28 Haziran 1992’de Fransa Devlet Başkanı Mitterand, önceden haber verilmeden ve beklenmedik biçimde, yıl başından beri yaklaşık 150.000 kişinin hayatına mal olan bir Balkan savaşının merkezi olan Saraybosna’da ansızın ortaya çıktı. Bosna krizinin ne kadar ciddi olduğunu dünya kamuoyuna göstermeyi amaçlıyordu. Aslında, seçkin, yaşlı ve zayıf yapılı bir devlet adamının hafif silahlar ve topçu ateşi altındaki varlığı çok dikkat çekici oldu ve hayranlık uyandırdı. Ne var ki, M. Mitterand’ın ziyaretinin bir yönü çok önemli olduğu halde gözden kaçtı: Ziyaretin tarihi. Fransa devlet Başkanı Saraybosna’ya gitmek için neden o günü seçmişti? Bu seçimin nedeni, 28 Haziran’ın, AvusturyaMacaristan veliahtı Arşidük Franz Ferdinand’ın 1914’te Saraybosna’da, birkaç hafta içinde Birinci Dünya Savaşı’nın patlamasına yol açan katlinin yıldönümü olmasıydı. Tarih, yer ve siyasal hata ile yanlış hesabın yol açtığı tarihsel bir felaket arasındaki bağlantı, Mitterand’la yaşıt olan eğitim görmüş her Avrupalı için çarpıcıydı. Bosna krizinin gelecekteki sonuçları böylesine sembolik bir tarih seçmekten daha iyi nasıl sembolize edilebilirdi? Ancak birkaç profesyonel tarihçi ve yaşlı dışında pek az kişi buradaki imayı yakaladı. Tarihsel bellek artık canlı değildi. Geçmişin ya da daha çok kişinin çağdaş deneyimini önceki kuşakların deneyimine bağlayan toplumsal mekanizmaların yok olması geç yirminci yüzyılın en karakteristik ve ürkütücü fenomenlerinden biridir. Yüzyılın sonunda çoğu genç erkek ve kadın, içinde yaşadıkları zamanın geçmişiyle her türlü organik ilişkiden yoksun bir tür sürekli şimdiki zaman içinde yetişti. Bu durum, yaptıkları iş ötekilerin unuttuğunu hatırlatmak olan tarihçileri, ikinci bin yılın sonunda, önceki dönemden daha önemli hale getirir. Ancak tam da bu nedenle tarihçiler, sadece olayları kayda geçiren, hatırlatan ve veri toplayan kişiler olmanın, her ne kadar bu tarihçilerin zorunlu işlevleriyse de, ötesine geçmelidirler. 1989’da dünyadaki bütün hükümetler ve özellikle bütün dışişleri bakanları iki dünya savaşından sonra yapılan ve görünüşe bakılırsa çoğunun unuttuğu barış görüşmeleri konusunda verilen bir seminerden yararlanacaklardı.

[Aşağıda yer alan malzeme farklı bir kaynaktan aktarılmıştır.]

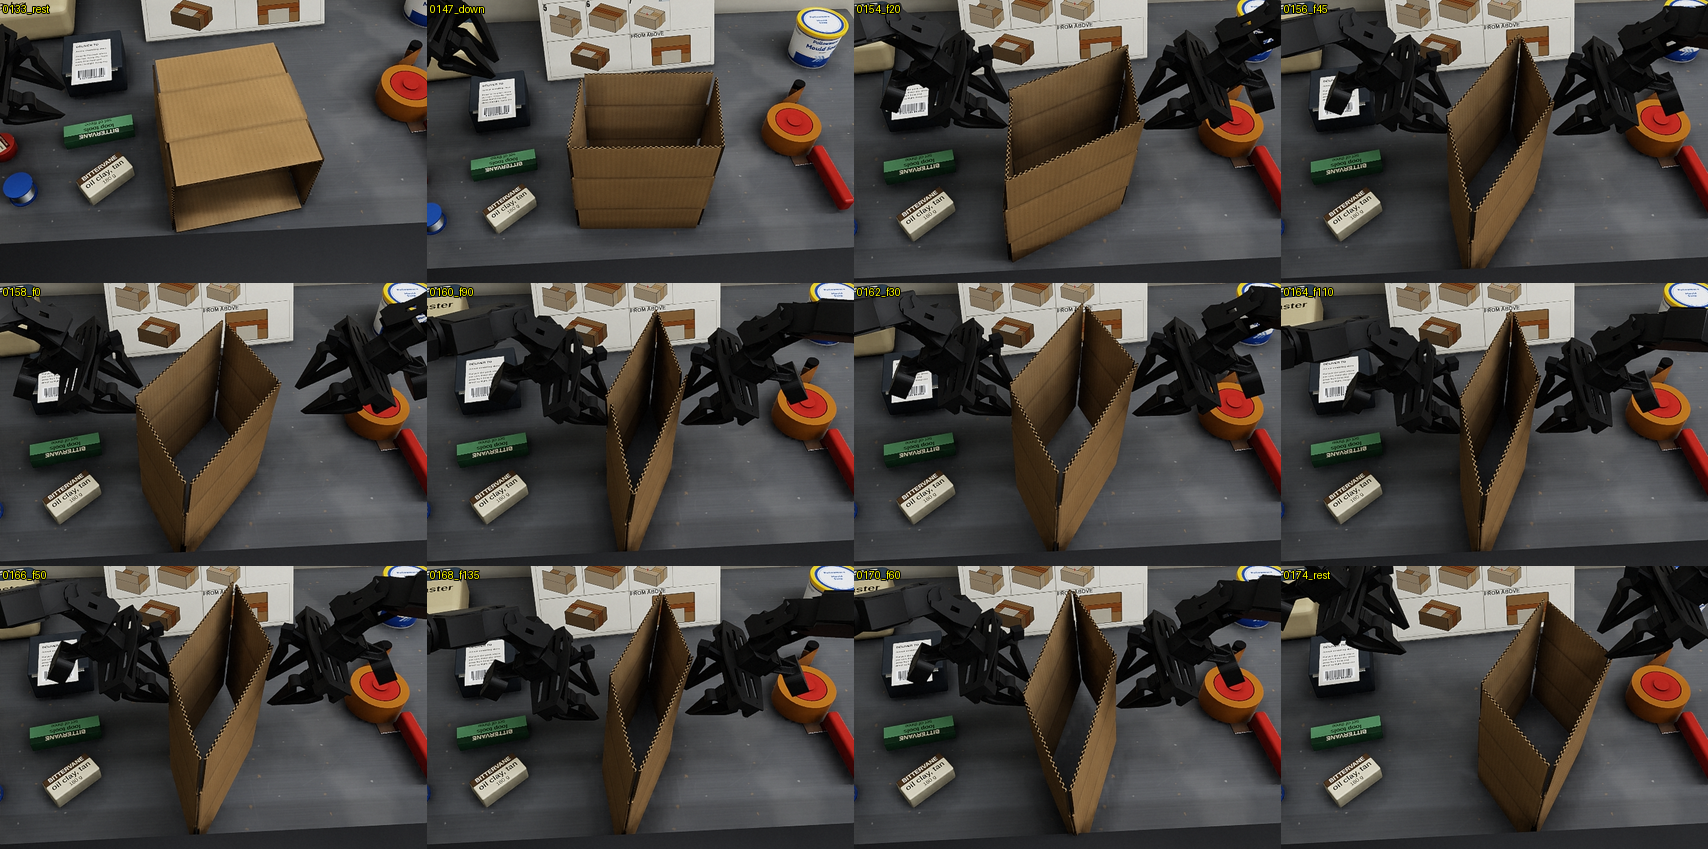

Ne var ki bu kitabın amacı, konusu olan dönemin, yani 1914’ten 1991’e kadar Kısa Yirminci Yüzyıl’ın öyküsünü anlatmak değildir. Bununla birlikte zeki bir Amerikalı öğrenci “İkinci Dünya Savaşı” sözünün bir “Birinci Dünya Savaşı”nın olduğu anlamına gelip gelmediğini sorabilir ve bu soruya muhatap olan kişi, bu yüzyılın temel olgularına dair bir bilginin bile kesin olamayacağını fark edememiş olabilir. Amacım olayların nedeno şekilde geliştiğini ve nasıl bir araya geldiğini anlamak ve açıklamaktır. Kısa Yirminci Yüzyıl’ın tamamını ya da büyük bir bölümünü yaşamış, benimle yaşıt biri için bu aynı zamanda bir otobiyografik çabadır. Kendi anılarımızdan söz ediyoruz, abartıyoruz (ve düzeltiyoruz). Belirli bir zaman ve mekânda yaşayan erkekler ve kadınlar olarak, yüzyılın dramalarında rol alan -ne kadar önemsiz olursa olsun- aktörler olarak, en azından, bu yüzyılın tarihine katılan ve ona dair görüşleri önemli gördüğümüz olaylar tarafından biçimlendirilen insanlar olarak konuşuyoruz. Bizler bu yüzyılın parçasıyız. Bu yüzyıl da bizim parçamız. Bir başka çağa ait olan okurlar, örneğin bu kitap yazılırken üniversiteye giren öğrenci, bunu unutmamalıdır. Bu öğrenci için Vietnam Savaşı bile tarih öncesidir. Benim kuşağımdan ve daha önceki tarihçiler için geçmiş yok edilemez. Bunun nedeni sadece caddeleri ve meydanları hâlâ tanınmış kişilerin ismiyle ve olaylarla anan (savaş öncesi Prag’da Wilson İstasyonu, Paris’te Stalingrad Metrosu), barış antlaşmalarını imzalandığı yerle özdeşleyen (Versailles Antlaşması) ve savaş anıtlarının geçmiş günleri hatırlattığı bir kuşağa mensup oluşumuz değil, kamusal olayların hayatlarımızı oluşturan dokunun bir parçası olmasıdır. Bunlar sadece özel hayatlarımıza kendi damgalarını vurmakla kalmadılar, özel ya da kamusal hayatlarımızı biçimlendirdiler. Bu kitabın yazarı için 30 Ocak 1933 sadece Hitler’in Almanya’nın Şansölyesi olduğu, aksi halde tamamen önemsiz olacak bir tarih değildir. Berlin’de bir kış günü öğleden sonra, o sırada on beş yaşında olan yazar ve kız kardeşi, Wimersdorftaki okullarından Halensee’deki evlerine giderlerken gazete başlıklarını gördüler.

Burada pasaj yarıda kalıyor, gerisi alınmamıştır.